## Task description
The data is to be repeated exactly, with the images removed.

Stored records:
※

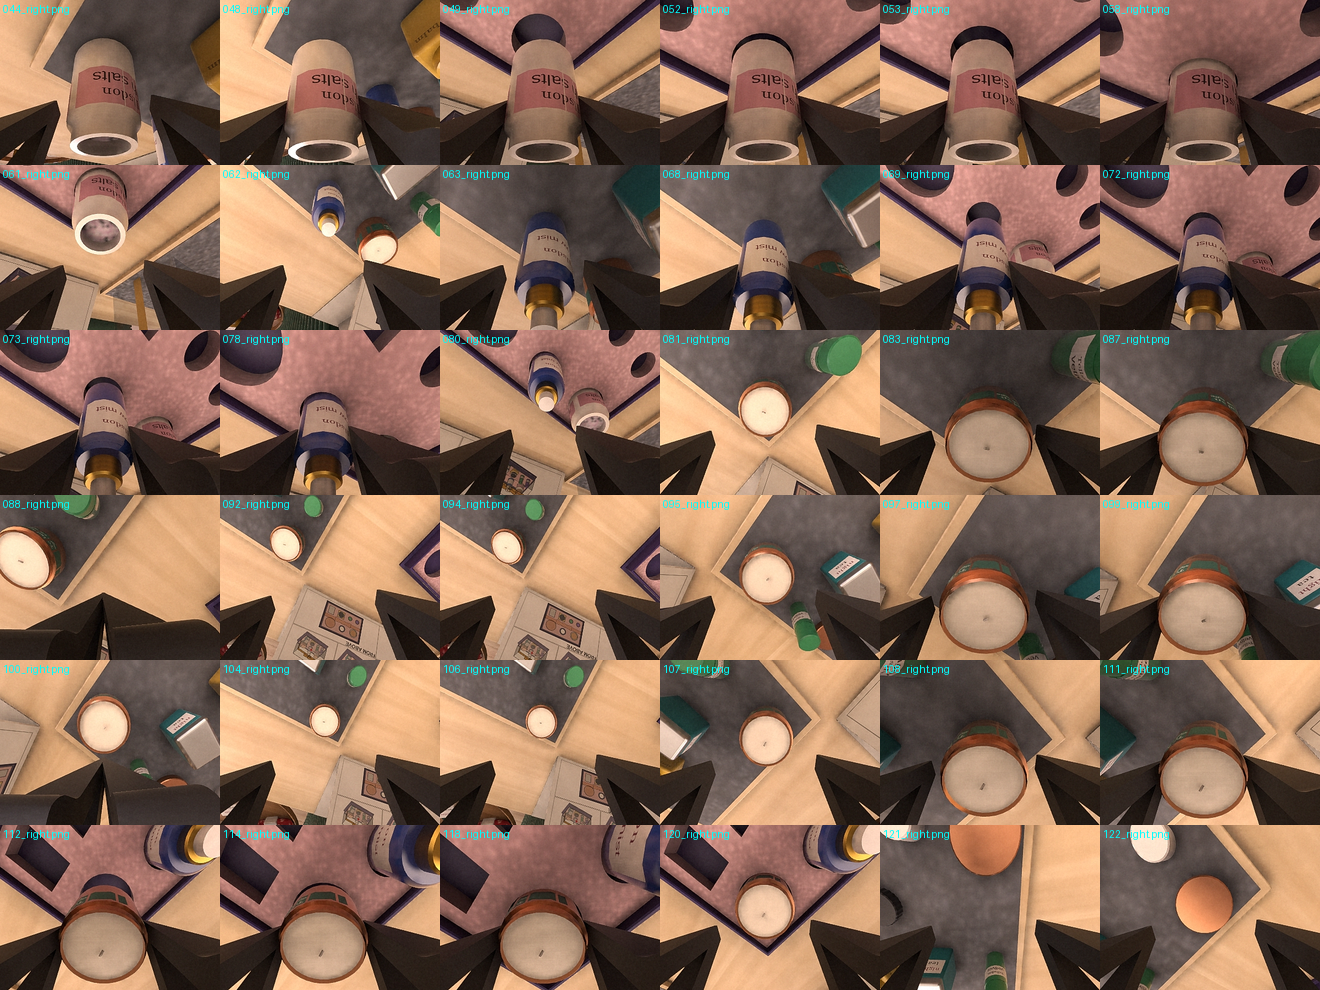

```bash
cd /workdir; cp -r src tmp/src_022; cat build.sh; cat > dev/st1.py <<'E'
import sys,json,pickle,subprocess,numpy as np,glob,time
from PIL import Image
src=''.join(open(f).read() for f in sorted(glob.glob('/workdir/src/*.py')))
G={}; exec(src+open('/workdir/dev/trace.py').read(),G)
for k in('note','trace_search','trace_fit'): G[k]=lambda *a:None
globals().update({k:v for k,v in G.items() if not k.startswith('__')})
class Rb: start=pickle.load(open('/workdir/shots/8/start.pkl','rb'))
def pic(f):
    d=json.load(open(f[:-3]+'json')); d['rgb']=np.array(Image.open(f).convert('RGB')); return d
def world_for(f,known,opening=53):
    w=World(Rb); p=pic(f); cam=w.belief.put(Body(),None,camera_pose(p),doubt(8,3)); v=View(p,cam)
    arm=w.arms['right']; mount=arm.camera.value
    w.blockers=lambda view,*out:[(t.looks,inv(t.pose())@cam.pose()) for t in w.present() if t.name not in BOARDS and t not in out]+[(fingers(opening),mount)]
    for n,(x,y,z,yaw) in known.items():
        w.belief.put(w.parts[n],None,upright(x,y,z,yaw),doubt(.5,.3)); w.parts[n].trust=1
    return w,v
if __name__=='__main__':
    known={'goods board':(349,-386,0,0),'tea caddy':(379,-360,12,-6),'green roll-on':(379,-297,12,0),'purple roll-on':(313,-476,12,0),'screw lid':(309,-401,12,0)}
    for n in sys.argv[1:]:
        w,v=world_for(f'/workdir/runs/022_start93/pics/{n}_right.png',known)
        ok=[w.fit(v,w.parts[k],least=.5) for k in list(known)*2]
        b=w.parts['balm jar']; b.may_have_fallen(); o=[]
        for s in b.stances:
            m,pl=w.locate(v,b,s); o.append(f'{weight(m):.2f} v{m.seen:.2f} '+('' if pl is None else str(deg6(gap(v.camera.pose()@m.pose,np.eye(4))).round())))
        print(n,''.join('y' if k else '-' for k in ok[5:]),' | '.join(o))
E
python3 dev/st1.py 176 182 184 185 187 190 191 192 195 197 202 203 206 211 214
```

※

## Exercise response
```bash
cd /workdir; cp -r src tmp/src_022; cat build.sh; cat > dev/st1.py <<'E'
import sys,json,pickle,subprocess,numpy as np,glob,time
from PIL import Image
src=''.join(open(f).read() for f in sorted(glob.glob('/workdir/src/*.py')))
G={}; exec(src+open('/workdir/dev/trace.py').read(),G)
for k in('note','trace_search','trace_fit'): G[k]=lambda *a:None
globals().update({k:v for k,v in G.items() if not k.startswith('__')})
class Rb: start=pickle.load(open('/workdir/shots/8/start.pkl','rb'))
def pic(f):
    d=json.load(open(f[:-3]+'json')); d['rgb']=np.array(Image.open(f).convert('RGB')); return d
def world_for(f,known,opening=53):
    w=World(Rb); p=pic(f); cam=w.belief.put(Body(),None,camera_pose(p),doubt(8,3)); v=View(p,cam)
    arm=w.arms['right']; mount=arm.camera.value
    w.blockers=lambda view,*out:[(t.looks,inv(t.pose())@cam.pose()) for t in w.present() if t.name not in BOARDS and t not in out]+[(fingers(opening),mount)]
    for n,(x,y,z,yaw) in known.items():
        w.belief.put(w.parts[n],None,upright(x,y,z,yaw),doubt(.5,.3)); w.parts[n].trust=1
    return w,v
if __name__=='__main__':
    known={'goods board':(349,-386,0,0),'tea caddy':(379,-360,12,-6),'green roll-on':(379,-297,12,0),'purple roll-on':(313,-476,12,0),'screw lid':(309,-401,12,0)}
    for n in sys.argv[1:]:
        w,v=world_for(f'/workdir/runs/022_start93/pics/{n}_right.png',known)
        ok=[w.fit(v,w.parts[k],least=.5) for k in list(known)*2]
        b=w.parts['balm jar']; b.may_have_fallen(); o=[]
        for s in b.stances:
            m,pl=w.locate(v,b,s); o.append(f'{weight(m):.2f} v{m.seen:.2f} '+('' if pl is None else str(deg6(gap(v.camera.pose()@m.pose,np.eye(4))).round())))
        print(n,''.join('y' if k else '-' for k in ok[5:]),' | '.join(o))
E
python3 dev/st1.py 176 182 184 185 187 190 191 192 195 197 202 203 206 211 214
```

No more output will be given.